Film: Snow White and the Huntsman
Country: USA
Year of Release: 2012
Director: Rupert Sanders
Screenwriters: Evan Daugherty, John Lee Hancock, Hossein Amini
Starring: Kristen Stewart, Chris Hemsworth, Charlize Theron, Ian McShane, Bob Hoskins, Ray Winstone
♥♥♥½
After the shocking mess that was Mirror Mirror, it’s something of a relief to report that this latest rendition of the classic fairy tale – apparently the 20th filmed version – is, for the most part, an engaging and visually dazzling affair that owes as much of its lineage to Guillermo Del Toro’s Pan’s Labyrinth as it does to Walt Disney’s 1937 work Snow White and the Seven Dwarves.
Beginning in a gorgeous wintry landscape, the film soon introduces us to the beautiful young princess Snow White and her doting mother, the queen (Liberty Ross). But when the queen dies, Snow White’s father, the King, falls into inconsolable grief, a grief that is only lightened when he sees the beautiful face of Ravenna (Charlize Theron), who he rescues from a mysterious dark army that is keeping her prisoner.
Instantly smitten, the King shortly marries Ravenna, which is revealed to be something of a poor decision when Ravenna calls forth her own army, who proceed to gut the royal palace of its original inhabitants. Those who aren’t killed escape into exile, except for Snow White, who is kept locked up in a room high in a castle tower.
Obsessed with maintaining her youth and beauty, a feat she achieves by sucking the life force from young women, Ravenna consults regularly with her mirror to ensure that she is still the fairest woman in the kingdom.
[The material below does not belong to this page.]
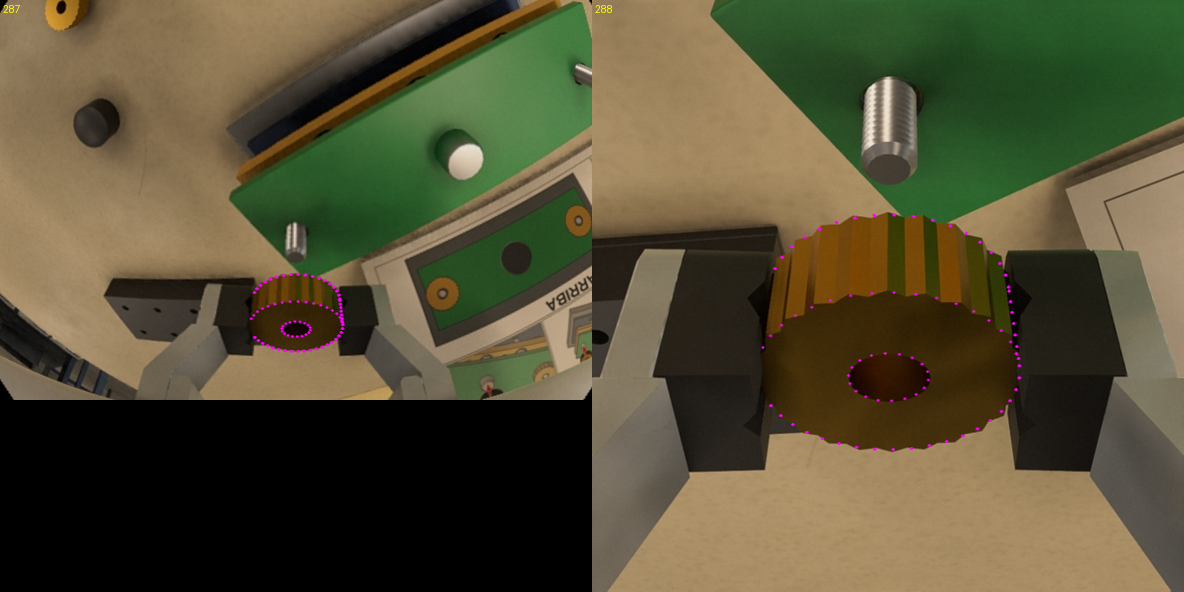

But one day when the mirror announces that there is someone fairer than Ravenna – and her name is Snow White (Kirsten Stewart) – the queen has an apoplexy. However, there is a bright side to being relegated to being to runner-up in the beauty stakes. For, as the mirror informs her, if Ravenna can suck Snow White’s pure life-force she will achieve immortality.
Snow White, however, manages to escape, and soon finds herself all alone in the terrifying dark forest, a landscape whose every darkness is covered with crawling creatures. When Ravenna sends a huntman to kill Snow White, he instead chooses to look after her and defend her. As the strange couple moves across a series of magical landscapes, some familiar from the original tale, some not, gradually Snow White transforms into a warrior queen.
Snow White and the Huntman is a triumph of art direction and elegantly rendered digital effects. This isn’t the back-handed compliment it sounds like. This Snow White – like all fairy tales really – reduces it characters to archetypes, and as such, the characters are more visual representations than they are conveyors of emotional truth. Backed by strong writing and careful pacing, the result is a film that carefully balances its use of action with remarkable moments of seductive fantasy. The scene in which Snow White wanders through the forest communing with the woodlands creatures – probably the most famous scene from the Disney version – is so delicately and sumptuously produced that its gives Disney a run for his money.
If there’s a problem with the film, it’s in the thinness of much of the acting, particularly Kristen Stewart, whose face seems to be permanently looking slightly skyward. But this isn’t a major problem for a film whose magic is visual rather than emotional. Still it would have taken the film to the next level if it had been populated by stellar actors.
Finally, while I mention Guillermo Del Torro and Walt Disney as obvious references, another key influence is the television series Game of Thrones, which Snow White and the Huntsman resembles in its blend of fantasy and a kind of mucky realism. If you’re a fan of the series, you should enjoy Snow White and the Huntsman. They are very closely related indeed.